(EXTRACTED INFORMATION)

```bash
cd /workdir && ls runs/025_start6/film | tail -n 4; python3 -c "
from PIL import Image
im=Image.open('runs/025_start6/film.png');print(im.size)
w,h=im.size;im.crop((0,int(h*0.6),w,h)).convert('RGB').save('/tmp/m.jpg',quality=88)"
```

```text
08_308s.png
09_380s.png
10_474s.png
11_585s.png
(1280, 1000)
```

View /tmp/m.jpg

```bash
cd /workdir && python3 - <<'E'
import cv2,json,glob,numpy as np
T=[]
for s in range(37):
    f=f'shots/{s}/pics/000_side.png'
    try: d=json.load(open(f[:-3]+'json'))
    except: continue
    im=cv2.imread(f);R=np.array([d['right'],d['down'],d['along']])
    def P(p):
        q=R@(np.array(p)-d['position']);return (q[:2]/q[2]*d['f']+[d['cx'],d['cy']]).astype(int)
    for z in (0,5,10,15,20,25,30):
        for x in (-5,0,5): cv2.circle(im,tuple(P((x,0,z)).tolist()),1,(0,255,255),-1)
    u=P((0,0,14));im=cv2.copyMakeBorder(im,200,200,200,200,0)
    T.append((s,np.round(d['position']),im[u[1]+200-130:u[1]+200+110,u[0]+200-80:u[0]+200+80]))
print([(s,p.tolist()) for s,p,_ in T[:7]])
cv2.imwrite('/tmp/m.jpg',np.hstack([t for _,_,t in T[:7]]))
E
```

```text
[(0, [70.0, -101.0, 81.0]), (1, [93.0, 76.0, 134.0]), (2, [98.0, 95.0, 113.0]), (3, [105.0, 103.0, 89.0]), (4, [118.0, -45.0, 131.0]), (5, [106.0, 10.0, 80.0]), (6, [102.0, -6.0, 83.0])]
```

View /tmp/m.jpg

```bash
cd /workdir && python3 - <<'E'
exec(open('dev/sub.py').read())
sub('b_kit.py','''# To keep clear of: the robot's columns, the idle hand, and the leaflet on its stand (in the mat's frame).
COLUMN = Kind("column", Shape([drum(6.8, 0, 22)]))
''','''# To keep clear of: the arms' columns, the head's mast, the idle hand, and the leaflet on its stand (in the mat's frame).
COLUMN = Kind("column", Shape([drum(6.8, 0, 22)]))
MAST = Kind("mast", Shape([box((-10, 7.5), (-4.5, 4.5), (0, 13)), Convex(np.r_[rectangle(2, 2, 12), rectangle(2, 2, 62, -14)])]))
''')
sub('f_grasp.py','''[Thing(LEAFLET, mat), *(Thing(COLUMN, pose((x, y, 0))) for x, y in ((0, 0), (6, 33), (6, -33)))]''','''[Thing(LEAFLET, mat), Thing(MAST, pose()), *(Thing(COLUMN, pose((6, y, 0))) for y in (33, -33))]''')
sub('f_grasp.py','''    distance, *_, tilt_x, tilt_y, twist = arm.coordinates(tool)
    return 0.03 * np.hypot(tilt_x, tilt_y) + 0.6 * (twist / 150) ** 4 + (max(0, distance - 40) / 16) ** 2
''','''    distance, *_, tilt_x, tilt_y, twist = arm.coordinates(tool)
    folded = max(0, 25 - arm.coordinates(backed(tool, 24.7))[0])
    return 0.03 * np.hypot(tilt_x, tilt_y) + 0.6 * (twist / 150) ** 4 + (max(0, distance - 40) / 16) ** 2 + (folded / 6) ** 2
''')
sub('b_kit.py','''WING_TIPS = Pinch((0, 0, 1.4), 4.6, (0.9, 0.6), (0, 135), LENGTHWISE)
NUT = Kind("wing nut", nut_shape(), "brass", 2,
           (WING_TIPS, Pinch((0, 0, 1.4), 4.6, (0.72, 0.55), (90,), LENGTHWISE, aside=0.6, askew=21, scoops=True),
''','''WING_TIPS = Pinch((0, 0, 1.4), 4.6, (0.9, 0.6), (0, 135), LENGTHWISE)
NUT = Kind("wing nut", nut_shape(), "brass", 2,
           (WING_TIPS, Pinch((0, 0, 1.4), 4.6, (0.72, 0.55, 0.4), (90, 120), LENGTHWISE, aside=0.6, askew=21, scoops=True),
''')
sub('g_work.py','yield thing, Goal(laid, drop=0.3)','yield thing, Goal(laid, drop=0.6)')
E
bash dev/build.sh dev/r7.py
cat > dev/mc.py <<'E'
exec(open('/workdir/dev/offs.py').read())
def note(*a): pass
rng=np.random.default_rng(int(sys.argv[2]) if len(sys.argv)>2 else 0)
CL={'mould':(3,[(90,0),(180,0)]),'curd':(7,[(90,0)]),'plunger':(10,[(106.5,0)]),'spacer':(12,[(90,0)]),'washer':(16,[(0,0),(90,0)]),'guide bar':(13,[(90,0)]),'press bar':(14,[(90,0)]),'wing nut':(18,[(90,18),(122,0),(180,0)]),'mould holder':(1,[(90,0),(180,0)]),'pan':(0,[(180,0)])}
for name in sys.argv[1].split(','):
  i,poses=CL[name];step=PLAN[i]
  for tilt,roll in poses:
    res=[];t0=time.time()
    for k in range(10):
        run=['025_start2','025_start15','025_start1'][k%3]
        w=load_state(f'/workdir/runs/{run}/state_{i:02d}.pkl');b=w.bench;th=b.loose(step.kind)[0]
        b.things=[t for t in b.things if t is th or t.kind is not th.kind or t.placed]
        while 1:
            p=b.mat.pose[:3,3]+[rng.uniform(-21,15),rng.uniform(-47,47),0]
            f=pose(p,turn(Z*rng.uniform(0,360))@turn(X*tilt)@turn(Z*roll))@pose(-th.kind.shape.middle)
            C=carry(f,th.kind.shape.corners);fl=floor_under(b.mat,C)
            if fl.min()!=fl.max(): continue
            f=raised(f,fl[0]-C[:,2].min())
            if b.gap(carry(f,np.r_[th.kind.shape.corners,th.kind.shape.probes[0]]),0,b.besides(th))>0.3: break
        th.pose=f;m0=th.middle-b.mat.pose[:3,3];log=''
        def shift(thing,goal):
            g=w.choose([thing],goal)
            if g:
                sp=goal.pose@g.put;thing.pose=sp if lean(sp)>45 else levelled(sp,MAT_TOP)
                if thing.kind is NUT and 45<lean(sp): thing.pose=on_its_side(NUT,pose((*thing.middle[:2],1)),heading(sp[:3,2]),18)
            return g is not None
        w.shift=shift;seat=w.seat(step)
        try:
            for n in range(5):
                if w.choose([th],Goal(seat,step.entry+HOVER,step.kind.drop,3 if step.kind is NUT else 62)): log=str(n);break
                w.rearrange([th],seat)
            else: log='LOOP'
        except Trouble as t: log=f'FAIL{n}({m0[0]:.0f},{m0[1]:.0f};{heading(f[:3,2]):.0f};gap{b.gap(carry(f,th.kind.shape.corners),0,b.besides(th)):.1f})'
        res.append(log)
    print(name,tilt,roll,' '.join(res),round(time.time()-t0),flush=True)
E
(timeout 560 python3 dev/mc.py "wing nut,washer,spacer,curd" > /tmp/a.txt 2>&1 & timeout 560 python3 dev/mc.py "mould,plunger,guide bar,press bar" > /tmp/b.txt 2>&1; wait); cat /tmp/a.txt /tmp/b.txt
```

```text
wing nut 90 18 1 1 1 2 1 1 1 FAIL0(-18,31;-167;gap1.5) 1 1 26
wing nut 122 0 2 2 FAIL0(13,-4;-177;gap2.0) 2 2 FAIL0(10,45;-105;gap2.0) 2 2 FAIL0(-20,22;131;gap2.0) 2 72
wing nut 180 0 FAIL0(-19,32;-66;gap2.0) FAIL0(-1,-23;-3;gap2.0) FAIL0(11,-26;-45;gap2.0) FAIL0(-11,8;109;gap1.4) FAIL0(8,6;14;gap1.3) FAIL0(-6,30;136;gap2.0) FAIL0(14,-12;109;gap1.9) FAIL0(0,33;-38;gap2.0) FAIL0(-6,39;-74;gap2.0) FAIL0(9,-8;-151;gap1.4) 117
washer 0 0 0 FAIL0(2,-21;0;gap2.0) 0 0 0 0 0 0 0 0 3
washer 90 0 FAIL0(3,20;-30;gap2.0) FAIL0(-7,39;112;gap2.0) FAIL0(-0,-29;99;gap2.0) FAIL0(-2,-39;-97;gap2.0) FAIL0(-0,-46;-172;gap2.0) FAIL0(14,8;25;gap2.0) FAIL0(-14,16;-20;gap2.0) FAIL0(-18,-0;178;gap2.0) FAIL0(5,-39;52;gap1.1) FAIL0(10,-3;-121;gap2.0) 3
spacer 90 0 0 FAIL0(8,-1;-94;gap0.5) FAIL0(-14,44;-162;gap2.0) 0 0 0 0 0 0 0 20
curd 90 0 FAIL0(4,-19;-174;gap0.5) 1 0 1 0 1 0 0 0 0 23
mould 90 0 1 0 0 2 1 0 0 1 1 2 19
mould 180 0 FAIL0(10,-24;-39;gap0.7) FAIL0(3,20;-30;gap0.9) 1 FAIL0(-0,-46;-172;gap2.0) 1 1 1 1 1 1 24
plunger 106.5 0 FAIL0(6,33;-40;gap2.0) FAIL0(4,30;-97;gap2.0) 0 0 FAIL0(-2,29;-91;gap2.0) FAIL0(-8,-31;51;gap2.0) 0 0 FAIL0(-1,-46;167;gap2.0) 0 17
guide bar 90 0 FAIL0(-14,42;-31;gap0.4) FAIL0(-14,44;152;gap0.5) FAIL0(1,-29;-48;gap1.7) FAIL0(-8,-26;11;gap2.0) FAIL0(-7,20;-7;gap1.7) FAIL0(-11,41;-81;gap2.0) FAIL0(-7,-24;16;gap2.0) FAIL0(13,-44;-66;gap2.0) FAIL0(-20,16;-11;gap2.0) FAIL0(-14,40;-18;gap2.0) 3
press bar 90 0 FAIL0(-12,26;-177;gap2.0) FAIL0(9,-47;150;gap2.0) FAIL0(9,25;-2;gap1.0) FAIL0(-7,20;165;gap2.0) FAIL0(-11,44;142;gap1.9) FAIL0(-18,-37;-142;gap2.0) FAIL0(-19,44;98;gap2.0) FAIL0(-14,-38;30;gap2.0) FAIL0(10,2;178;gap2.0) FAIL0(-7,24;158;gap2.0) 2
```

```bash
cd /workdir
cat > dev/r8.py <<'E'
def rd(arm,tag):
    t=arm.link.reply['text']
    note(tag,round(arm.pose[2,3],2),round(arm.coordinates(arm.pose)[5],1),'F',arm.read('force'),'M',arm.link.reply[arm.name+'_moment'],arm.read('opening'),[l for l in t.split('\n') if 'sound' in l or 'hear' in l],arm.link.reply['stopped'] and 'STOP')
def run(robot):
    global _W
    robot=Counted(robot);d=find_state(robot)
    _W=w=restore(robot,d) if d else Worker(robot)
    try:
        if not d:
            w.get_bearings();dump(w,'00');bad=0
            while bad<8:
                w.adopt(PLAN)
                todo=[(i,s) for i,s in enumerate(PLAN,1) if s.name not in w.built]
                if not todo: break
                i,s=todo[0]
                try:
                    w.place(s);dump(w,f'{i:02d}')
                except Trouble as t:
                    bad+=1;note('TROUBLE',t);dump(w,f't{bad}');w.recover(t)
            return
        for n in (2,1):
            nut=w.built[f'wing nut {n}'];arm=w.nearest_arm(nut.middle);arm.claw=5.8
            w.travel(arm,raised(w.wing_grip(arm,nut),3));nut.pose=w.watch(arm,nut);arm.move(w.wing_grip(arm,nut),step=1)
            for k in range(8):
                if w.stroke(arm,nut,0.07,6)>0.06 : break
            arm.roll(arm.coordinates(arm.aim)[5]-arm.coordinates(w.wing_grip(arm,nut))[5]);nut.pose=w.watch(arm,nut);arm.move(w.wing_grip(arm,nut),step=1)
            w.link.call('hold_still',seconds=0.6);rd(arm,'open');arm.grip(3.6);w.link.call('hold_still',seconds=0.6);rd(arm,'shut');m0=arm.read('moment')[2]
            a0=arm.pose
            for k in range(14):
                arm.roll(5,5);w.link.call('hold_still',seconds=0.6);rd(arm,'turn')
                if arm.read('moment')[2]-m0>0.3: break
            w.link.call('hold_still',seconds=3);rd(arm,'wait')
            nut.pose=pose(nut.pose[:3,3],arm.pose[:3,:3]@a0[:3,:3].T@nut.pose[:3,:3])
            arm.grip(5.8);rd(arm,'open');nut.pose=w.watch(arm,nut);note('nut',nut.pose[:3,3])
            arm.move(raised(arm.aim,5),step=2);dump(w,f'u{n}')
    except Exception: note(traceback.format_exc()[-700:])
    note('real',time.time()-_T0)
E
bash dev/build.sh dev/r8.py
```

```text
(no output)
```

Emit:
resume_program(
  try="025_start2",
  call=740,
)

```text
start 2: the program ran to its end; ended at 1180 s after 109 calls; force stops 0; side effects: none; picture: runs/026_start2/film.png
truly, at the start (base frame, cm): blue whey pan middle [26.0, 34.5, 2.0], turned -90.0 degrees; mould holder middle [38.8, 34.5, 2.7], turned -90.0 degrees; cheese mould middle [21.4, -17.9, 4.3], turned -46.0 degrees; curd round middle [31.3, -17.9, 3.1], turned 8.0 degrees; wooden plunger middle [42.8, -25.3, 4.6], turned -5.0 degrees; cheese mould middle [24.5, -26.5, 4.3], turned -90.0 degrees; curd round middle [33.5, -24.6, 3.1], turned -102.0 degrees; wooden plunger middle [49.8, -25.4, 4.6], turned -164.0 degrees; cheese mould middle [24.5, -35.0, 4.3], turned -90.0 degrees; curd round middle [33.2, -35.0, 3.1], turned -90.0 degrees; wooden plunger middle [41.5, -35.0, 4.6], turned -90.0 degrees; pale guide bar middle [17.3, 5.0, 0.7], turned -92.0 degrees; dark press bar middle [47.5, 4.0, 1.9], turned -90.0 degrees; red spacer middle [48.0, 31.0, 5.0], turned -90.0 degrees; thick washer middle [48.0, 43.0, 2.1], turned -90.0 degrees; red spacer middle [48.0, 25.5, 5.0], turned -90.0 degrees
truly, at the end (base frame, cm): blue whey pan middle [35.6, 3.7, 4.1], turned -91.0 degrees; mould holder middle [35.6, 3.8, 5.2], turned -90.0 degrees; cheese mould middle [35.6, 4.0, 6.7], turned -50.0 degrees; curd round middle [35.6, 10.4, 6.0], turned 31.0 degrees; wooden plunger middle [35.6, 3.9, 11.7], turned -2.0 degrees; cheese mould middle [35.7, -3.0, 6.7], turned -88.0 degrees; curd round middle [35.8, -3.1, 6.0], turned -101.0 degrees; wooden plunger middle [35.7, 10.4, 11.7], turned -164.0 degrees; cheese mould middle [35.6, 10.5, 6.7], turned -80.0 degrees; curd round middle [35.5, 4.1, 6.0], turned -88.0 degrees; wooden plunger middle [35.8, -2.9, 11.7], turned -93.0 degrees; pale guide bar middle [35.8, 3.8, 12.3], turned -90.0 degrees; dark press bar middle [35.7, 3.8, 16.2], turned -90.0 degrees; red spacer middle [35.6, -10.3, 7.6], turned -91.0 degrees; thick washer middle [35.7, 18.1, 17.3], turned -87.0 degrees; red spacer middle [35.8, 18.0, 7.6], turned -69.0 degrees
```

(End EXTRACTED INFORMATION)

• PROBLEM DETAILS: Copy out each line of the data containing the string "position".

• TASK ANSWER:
        q=R@(np.array(p)-d['position']);return (q[:2]/q[2]*d['f']+[d['cx'],d['cy']]).astype(int)
    T.append((s,np.round(d['position']),im[u[1]+200-130:u[1]+200+110,u[0]+200-80:u[0]+200+80]))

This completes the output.